A Note on the Inapproximability of Correlation Clustering

We consider inapproximability issue for the correlation clustering problem introduced by Bansal, Blum and Chawla \cite{Ban04}. Given a graph $G = (V,E)$ where each edge is labeled either "$+$" (similar) or "$-$" (dissimilar), correlation clustering seeks to partition the vertices into clusters so that the number of pairs correctly (resp. incorrectly) classified with respected to the labels is maximized (resp. minimized). The two complementary problems are called \textsc{MaxAgree} and \textsc{MinDisagree}, respectively, and have been studied on complete graphs, where every edge is labeled, and general graphs, where some edge might not have been labeled. Natural weighted version of both problems have been studied as well.
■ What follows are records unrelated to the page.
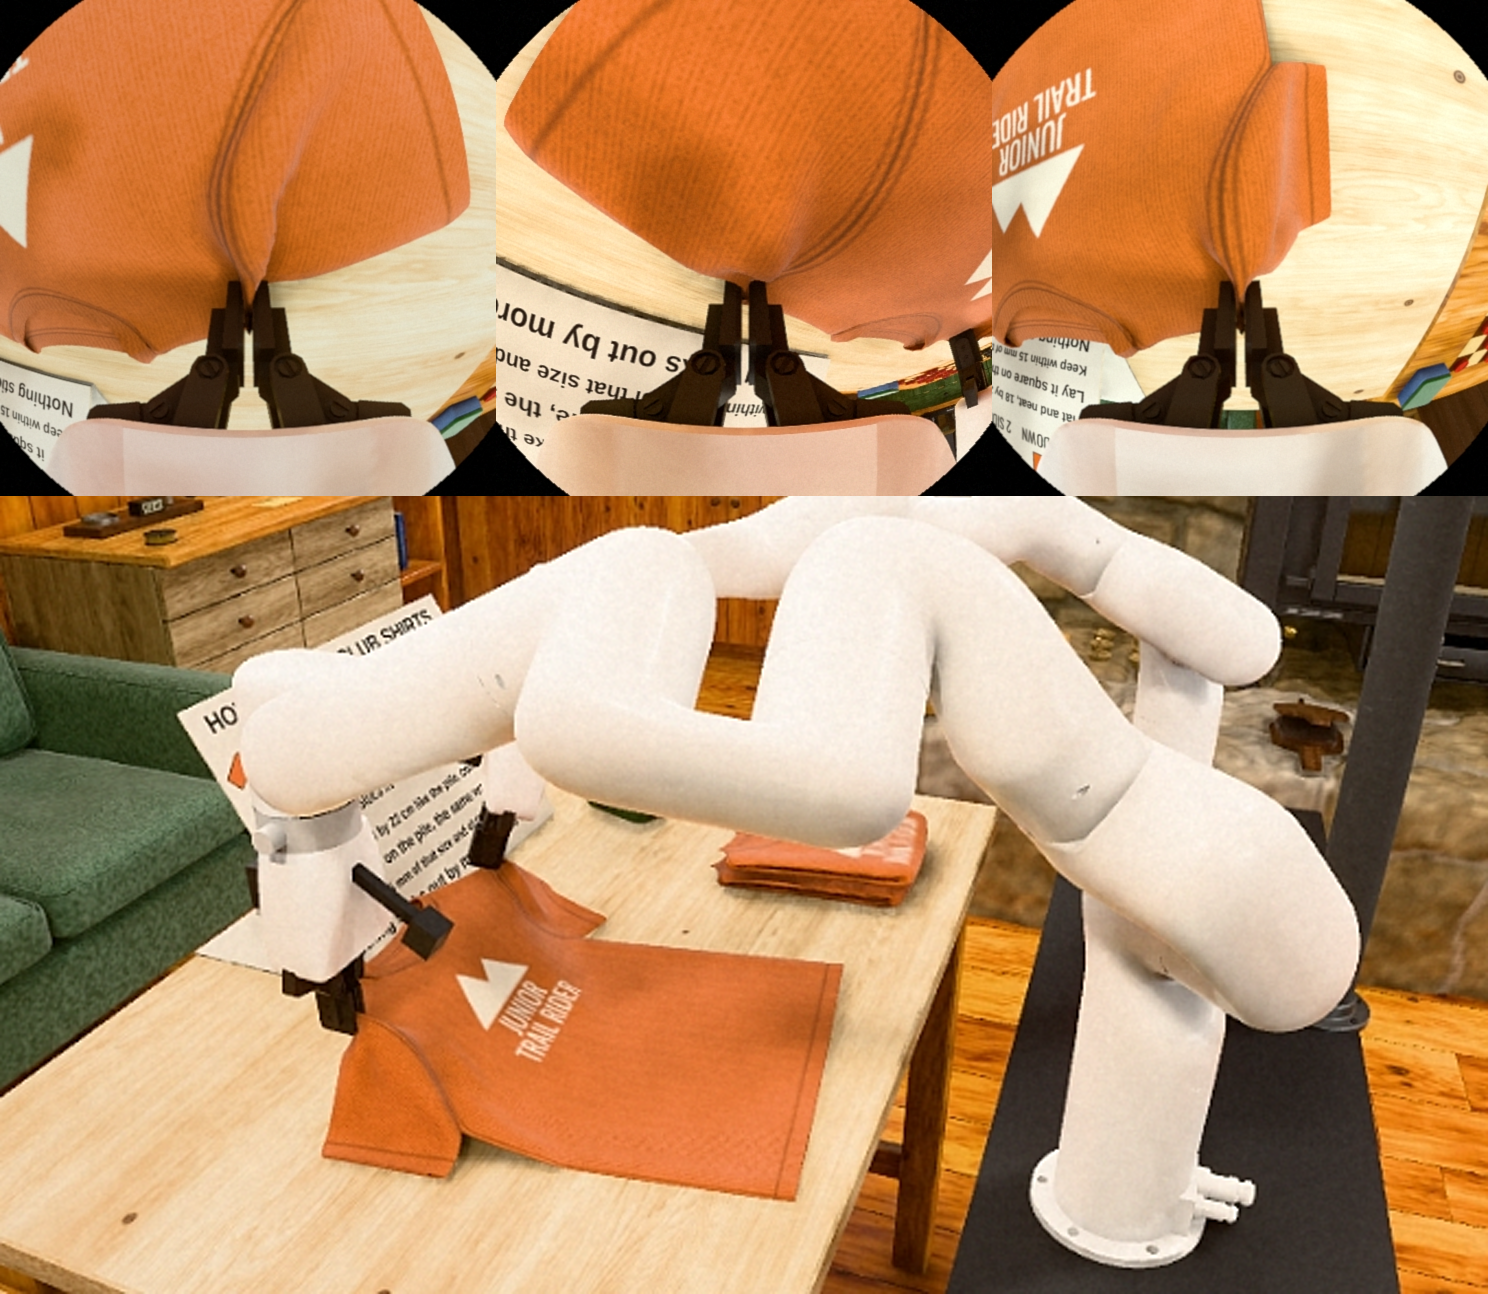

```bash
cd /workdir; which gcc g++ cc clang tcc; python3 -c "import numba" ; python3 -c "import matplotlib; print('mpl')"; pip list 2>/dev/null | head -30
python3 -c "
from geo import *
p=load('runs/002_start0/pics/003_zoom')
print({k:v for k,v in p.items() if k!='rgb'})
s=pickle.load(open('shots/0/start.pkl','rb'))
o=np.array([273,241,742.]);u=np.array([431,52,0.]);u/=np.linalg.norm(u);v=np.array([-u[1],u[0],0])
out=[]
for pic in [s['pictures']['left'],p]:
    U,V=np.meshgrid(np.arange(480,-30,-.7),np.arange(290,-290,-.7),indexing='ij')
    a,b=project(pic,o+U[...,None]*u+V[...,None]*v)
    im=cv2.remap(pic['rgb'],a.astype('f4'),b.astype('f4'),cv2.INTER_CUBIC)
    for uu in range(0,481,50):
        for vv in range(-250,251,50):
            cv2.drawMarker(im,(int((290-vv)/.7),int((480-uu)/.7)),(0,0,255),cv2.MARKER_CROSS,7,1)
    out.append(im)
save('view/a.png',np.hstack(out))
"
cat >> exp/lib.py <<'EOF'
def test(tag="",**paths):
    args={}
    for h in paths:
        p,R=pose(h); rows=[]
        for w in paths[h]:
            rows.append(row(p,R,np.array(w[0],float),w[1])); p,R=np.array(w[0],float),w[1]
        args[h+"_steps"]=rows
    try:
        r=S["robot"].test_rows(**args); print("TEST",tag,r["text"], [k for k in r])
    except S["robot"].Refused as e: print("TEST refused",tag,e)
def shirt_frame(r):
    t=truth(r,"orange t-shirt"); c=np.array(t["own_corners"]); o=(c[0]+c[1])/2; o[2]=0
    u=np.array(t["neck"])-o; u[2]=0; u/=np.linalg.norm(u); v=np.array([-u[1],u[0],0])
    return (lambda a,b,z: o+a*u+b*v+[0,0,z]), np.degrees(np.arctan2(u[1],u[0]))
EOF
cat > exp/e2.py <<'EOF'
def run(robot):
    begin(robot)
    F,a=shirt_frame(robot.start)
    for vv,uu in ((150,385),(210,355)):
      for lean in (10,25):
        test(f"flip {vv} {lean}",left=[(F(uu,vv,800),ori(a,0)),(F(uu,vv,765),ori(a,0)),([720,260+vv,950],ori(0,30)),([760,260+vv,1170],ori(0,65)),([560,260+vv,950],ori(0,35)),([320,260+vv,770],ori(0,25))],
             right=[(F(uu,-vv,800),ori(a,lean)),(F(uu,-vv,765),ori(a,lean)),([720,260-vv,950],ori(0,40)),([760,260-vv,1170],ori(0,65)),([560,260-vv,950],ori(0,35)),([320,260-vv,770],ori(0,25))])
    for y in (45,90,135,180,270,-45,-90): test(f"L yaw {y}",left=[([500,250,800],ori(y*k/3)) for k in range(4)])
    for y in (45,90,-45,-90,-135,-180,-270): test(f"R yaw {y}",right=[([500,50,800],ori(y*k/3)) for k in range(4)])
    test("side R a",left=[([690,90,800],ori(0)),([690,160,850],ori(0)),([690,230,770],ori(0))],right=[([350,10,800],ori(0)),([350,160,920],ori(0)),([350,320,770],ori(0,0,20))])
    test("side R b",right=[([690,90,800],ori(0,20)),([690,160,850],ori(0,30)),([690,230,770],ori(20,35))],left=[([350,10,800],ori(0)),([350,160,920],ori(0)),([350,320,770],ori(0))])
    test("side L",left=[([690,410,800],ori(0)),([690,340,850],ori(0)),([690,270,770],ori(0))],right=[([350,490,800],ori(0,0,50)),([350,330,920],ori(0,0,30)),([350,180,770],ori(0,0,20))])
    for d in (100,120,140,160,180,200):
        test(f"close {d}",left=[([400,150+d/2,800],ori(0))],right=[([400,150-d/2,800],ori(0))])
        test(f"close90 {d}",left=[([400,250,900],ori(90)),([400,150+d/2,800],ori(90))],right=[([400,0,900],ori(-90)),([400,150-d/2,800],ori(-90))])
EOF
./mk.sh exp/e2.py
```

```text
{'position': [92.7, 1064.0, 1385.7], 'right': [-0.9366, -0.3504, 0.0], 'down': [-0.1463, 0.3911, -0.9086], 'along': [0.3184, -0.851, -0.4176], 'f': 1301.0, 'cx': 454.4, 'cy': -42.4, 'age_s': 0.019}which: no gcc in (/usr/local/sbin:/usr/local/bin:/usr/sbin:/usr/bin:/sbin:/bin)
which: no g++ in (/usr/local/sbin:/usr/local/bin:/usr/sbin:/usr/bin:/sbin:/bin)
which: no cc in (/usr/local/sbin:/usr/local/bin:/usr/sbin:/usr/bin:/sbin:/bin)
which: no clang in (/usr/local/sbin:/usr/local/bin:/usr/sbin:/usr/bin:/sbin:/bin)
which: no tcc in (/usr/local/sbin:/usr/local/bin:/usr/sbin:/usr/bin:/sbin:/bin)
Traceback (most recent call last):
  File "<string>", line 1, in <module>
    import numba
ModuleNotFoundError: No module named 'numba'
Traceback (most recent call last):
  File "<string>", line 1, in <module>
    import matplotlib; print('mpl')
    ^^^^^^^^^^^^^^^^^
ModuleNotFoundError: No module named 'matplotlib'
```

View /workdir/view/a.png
In particular, Charikar, Guruswami and Wirth \cite{Chari05} proved that for any $\epsilon > 0$ it is $\mathcal{NP}$-hard to approximate weighted (resp. unweighted) \textsc{MaxAgree} in general graphs within a factor of $79/80+\epsilon$ (resp. $115/116+\epsilon$). Our main contribution in this paper is to improve upon this result by showing that it is also hard (assuming $\mathcal{NP\neq RP}$) to approximate unweighted \textsc{MaxAgree} within a factor of $79/80+\epsilon$.